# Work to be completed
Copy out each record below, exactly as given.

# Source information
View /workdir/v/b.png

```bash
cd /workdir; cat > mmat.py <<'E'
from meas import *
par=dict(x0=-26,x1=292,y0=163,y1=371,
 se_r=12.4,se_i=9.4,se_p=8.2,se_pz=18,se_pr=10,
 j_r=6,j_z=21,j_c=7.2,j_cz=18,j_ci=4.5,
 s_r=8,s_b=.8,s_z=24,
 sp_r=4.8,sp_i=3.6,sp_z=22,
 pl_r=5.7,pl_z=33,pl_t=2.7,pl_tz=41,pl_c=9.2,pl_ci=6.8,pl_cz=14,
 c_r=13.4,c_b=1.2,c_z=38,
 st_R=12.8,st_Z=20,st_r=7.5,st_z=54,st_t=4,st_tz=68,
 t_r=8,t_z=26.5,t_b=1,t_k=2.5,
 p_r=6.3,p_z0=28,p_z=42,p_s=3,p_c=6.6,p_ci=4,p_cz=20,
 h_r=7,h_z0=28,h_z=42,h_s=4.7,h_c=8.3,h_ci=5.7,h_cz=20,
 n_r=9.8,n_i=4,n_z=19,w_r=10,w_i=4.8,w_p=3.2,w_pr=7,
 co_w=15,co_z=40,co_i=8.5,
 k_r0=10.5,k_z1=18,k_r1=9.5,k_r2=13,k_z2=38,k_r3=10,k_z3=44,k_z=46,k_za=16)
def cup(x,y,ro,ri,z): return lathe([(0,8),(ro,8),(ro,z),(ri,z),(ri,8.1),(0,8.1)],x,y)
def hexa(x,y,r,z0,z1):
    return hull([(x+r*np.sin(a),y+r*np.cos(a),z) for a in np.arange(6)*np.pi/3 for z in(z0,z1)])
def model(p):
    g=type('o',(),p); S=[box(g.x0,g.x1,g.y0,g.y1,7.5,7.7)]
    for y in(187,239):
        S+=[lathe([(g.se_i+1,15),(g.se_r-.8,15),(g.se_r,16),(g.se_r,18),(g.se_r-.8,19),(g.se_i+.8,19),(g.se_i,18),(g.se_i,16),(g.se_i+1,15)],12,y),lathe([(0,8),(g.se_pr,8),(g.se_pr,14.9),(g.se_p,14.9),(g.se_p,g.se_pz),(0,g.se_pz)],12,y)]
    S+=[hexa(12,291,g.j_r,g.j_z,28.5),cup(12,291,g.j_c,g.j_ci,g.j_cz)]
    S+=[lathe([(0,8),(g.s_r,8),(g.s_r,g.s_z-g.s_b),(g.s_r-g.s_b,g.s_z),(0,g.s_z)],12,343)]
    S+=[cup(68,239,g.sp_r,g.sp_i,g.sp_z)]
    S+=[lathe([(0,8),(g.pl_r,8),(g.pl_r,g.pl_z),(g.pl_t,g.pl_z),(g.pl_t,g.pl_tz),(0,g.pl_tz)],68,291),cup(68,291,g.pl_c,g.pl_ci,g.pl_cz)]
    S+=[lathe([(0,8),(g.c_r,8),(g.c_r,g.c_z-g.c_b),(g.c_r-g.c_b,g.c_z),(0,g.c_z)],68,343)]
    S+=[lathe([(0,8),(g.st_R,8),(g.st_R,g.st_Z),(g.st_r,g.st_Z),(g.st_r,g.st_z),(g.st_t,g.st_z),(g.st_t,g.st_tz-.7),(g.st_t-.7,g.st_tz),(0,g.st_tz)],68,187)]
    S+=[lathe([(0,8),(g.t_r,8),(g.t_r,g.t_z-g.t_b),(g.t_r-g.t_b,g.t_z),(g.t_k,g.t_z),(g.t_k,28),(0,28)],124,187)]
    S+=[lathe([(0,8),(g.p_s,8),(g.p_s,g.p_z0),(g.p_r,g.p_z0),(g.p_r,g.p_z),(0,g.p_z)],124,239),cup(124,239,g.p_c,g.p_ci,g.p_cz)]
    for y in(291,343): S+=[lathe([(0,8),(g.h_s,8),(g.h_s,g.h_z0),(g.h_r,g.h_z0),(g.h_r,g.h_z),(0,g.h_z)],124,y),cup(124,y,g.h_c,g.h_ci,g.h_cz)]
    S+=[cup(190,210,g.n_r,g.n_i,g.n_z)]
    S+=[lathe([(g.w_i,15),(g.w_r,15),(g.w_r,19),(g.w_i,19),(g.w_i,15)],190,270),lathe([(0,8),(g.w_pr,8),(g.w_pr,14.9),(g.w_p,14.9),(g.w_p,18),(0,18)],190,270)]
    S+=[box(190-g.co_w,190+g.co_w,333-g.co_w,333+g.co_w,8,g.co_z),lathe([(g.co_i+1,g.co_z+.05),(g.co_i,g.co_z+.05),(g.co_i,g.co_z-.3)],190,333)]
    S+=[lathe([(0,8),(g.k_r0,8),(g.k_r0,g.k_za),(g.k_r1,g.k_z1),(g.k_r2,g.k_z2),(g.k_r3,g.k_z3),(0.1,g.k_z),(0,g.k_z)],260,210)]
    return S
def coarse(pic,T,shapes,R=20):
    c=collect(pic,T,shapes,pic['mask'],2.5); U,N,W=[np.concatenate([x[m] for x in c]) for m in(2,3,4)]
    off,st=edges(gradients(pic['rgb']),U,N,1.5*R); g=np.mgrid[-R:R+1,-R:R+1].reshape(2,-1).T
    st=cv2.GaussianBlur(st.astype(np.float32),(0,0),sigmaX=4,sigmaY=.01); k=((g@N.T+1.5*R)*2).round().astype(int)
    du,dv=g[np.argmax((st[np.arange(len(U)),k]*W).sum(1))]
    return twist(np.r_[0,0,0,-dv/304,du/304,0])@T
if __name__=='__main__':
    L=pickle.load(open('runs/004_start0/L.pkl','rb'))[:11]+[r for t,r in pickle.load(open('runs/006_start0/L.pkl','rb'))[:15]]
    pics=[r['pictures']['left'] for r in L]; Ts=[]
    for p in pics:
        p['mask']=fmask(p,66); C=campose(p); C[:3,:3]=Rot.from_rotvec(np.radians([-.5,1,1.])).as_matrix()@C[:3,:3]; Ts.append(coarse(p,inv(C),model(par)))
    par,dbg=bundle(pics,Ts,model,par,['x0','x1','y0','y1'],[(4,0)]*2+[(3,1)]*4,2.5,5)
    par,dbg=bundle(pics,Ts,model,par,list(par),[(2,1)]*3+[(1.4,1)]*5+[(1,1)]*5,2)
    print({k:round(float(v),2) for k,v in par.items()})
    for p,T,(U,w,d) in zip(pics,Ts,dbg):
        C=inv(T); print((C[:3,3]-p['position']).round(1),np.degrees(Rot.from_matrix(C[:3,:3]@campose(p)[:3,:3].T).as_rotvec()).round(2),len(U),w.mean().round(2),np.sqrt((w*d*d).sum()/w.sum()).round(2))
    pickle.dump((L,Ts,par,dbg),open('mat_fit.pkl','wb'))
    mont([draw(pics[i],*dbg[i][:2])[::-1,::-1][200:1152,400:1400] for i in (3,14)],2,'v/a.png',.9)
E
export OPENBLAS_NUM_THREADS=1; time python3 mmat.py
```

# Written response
View /workdir/v/b.png

```bash
cd /workdir; cat > mmat.py <<'E'
from meas import *
par=dict(x0=-26,x1=292,y0=163,y1=371,
 se_r=12.4,se_i=9.4,se_p=8.2,se_pz=18,se_pr=10,
 j_r=6,j_z=21,j_c=7.2,j_cz=18,j_ci=4.5,
 s_r=8,s_b=.8,s_z=24,
 sp_r=4.8,sp_i=3.6,sp_z=22,
 pl_r=5.7,pl_z=33,pl_t=2.7,pl_tz=41,pl_c=9.2,pl_ci=6.8,pl_cz=14,
 c_r=13.4,c_b=1.2,c_z=38,
 st_R=12.8,st_Z=20,st_r=7.5,st_z=54,st_t=4,st_tz=68,
 t_r=8,t_z=26.5,t_b=1,t_k=2.5,
 p_r=6.3,p_z0=28,p_z=42,p_s=3,p_c=6.6,p_ci=4,p_cz=20,
 h_r=7,h_z0=28,h_z=42,h_s=4.7,h_c=8.3,h_ci=5.7,h_cz=20,
 n_r=9.8,n_i=4,n_z=19,w_r=10,w_i=4.8,w_p=3.2,w_pr=7,
 co_w=15,co_z=40,co_i=8.5,
 k_r0=10.5,k_z1=18,k_r1=9.5,k_r2=13,k_z2=38,k_r3=10,k_z3=44,k_z=46,k_za=16)
def cup(x,y,ro,ri,z): return lathe([(0,8),(ro,8),(ro,z),(ri,z),(ri,8.1),(0,8.1)],x,y)
def hexa(x,y,r,z0,z1):
    return hull([(x+r*np.sin(a),y+r*np.cos(a),z) for a in np.arange(6)*np.pi/3 for z in(z0,z1)])
def model(p):
    g=type('o',(),p); S=[box(g.x0,g.x1,g.y0,g.y1,7.5,7.7)]
    for y in(187,239):
        S+=[lathe([(g.se_i+1,15),(g.se_r-.8,15),(g.se_r,16),(g.se_r,18),(g.se_r-.8,19),(g.se_i+.8,19),(g.se_i,18),(g.se_i,16),(g.se_i+1,15)],12,y),lathe([(0,8),(g.se_pr,8),(g.se_pr,14.9),(g.se_p,14.9),(g.se_p,g.se_pz),(0,g.se_pz)],12,y)]
    S+=[hexa(12,291,g.j_r,g.j_z,28.5),cup(12,291,g.j_c,g.j_ci,g.j_cz)]
    S+=[lathe([(0,8),(g.s_r,8),(g.s_r,g.s_z-g.s_b),(g.s_r-g.s_b,g.s_z),(0,g.s_z)],12,343)]
    S+=[cup(68,239,g.sp_r,g.sp_i,g.sp_z)]
    S+=[lathe([(0,8),(g.pl_r,8),(g.pl_r,g.pl_z),(g.pl_t,g.pl_z),(g.pl_t,g.pl_tz),(0,g.pl_tz)],68,291),cup(68,291,g.pl_c,g.pl_ci,g.pl_cz)]
    S+=[lathe([(0,8),(g.c_r,8),(g.c_r,g.c_z-g.c_b),(g.c_r-g.c_b,g.c_z),(0,g.c_z)],68,343)]
    S+=[lathe([(0,8),(g.st_R,8),(g.st_R,g.st_Z),(g.st_r,g.st_Z),(g.st_r,g.st_z),(g.st_t,g.st_z),(g.st_t,g.st_tz-.7),(g.st_t-.7,g.st_tz),(0,g.st_tz)],68,187)]
    S+=[lathe([(0,8),(g.t_r,8),(g.t_r,g.t_z-g.t_b),(g.t_r-g.t_b,g.t_z),(g.t_k,g.t_z),(g.t_k,28),(0,28)],124,187)]
    S+=[lathe([(0,8),(g.p_s,8),(g.p_s,g.p_z0),(g.p_r,g.p_z0),(g.p_r,g.p_z),(0,g.p_z)],124,239),cup(124,239,g.p_c,g.p_ci,g.p_cz)]
    for y in(291,343): S+=[lathe([(0,8),(g.h_s,8),(g.h_s,g.h_z0),(g.h_r,g.h_z0),(g.h_r,g.h_z),(0,g.h_z)],124,y),cup(124,y,g.h_c,g.h_ci,g.h_cz)]
    S+=[cup(190,210,g.n_r,g.n_i,g.n_z)]
    S+=[lathe([(g.w_i,15),(g.w_r,15),(g.w_r,19),(g.w_i,19),(g.w_i,15)],190,270),lathe([(0,8),(g.w_pr,8),(g.w_pr,14.9),(g.w_p,14.9),(g.w_p,18),(0,18)],190,270)]
    S+=[box(190-g.co_w,190+g.co_w,333-g.co_w,333+g.co_w,8,g.co_z),lathe([(g.co_i+1,g.co_z+.05),(g.co_i,g.co_z+.05),(g.co_i,g.co_z-.3)],190,333)]
    S+=[lathe([(0,8),(g.k_r0,8),(g.k_r0,g.k_za),(g.k_r1,g.k_z1),(g.k_r2,g.k_z2),(g.k_r3,g.k_z3),(0.1,g.k_z),(0,g.k_z)],260,210)]
    return S
def coarse(pic,T,shapes,R=20):
    c=collect(pic,T,shapes,pic['mask'],2.5); U,N,W=[np.concatenate([x[m] for x in c]) for m in(2,3,4)]
    off,st=edges(gradients(pic['rgb']),U,N,1.5*R); g=np.mgrid[-R:R+1,-R:R+1].reshape(2,-1).T
    st=cv2.GaussianBlur(st.astype(np.float32),(0,0),sigmaX=4,sigmaY=.01); k=((g@N.T+1.5*R)*2).round().astype(int)
    du,dv=g[np.argmax((st[np.arange(len(U)),k]*W).sum(1))]
    return twist(np.r_[0,0,0,-dv/304,du/304,0])@T
if __name__=='__main__':
    L=pickle.load(open('runs/004_start0/L.pkl','rb'))[:11]+[r for t,r in pickle.load(open('runs/006_start0/L.pkl','rb'))[:15]]
    pics=[r['pictures']['left'] for r in L]; Ts=[]
    for p in pics:
        p['mask']=fmask(p,66); C=campose(p); C[:3,:3]=Rot.from_rotvec(np.radians([-.5,1,1.])).as_matrix()@C[:3,:3]; Ts.append(coarse(p,inv(C),model(par)))
    par,dbg=bundle(pics,Ts,model,par,['x0','x1','y0','y1'],[(4,0)]*2+[(3,1)]*4,2.5,5)
    par,dbg=bundle(pics,Ts,model,par,list(par),[(2,1)]*3+[(1.4,1)]*5+[(1,1)]*5,2)
    print({k:round(float(v),2) for k,v in par.items()})
    for p,T,(U,w,d) in zip(pics,Ts,dbg):
        C=inv(T); print((C[:3,3]-p['position']).round(1),np.degrees(Rot.from_matrix(C[:3,:3]@campose(p)[:3,:3].T).as_rotvec()).round(2),len(U),w.mean().round(2),np.sqrt((w*d*d).sum()/w.sum()).round(2))
    pickle.dump((L,Ts,par,dbg),open('mat_fit.pkl','wb'))
    mont([draw(pics[i],*dbg[i][:2])[::-1,::-1][200:1152,400:1400] for i in (3,14)],2,'v/a.png',.9)
E
export OPENBLAS_NUM_THREADS=1; time python3 mmat.py
```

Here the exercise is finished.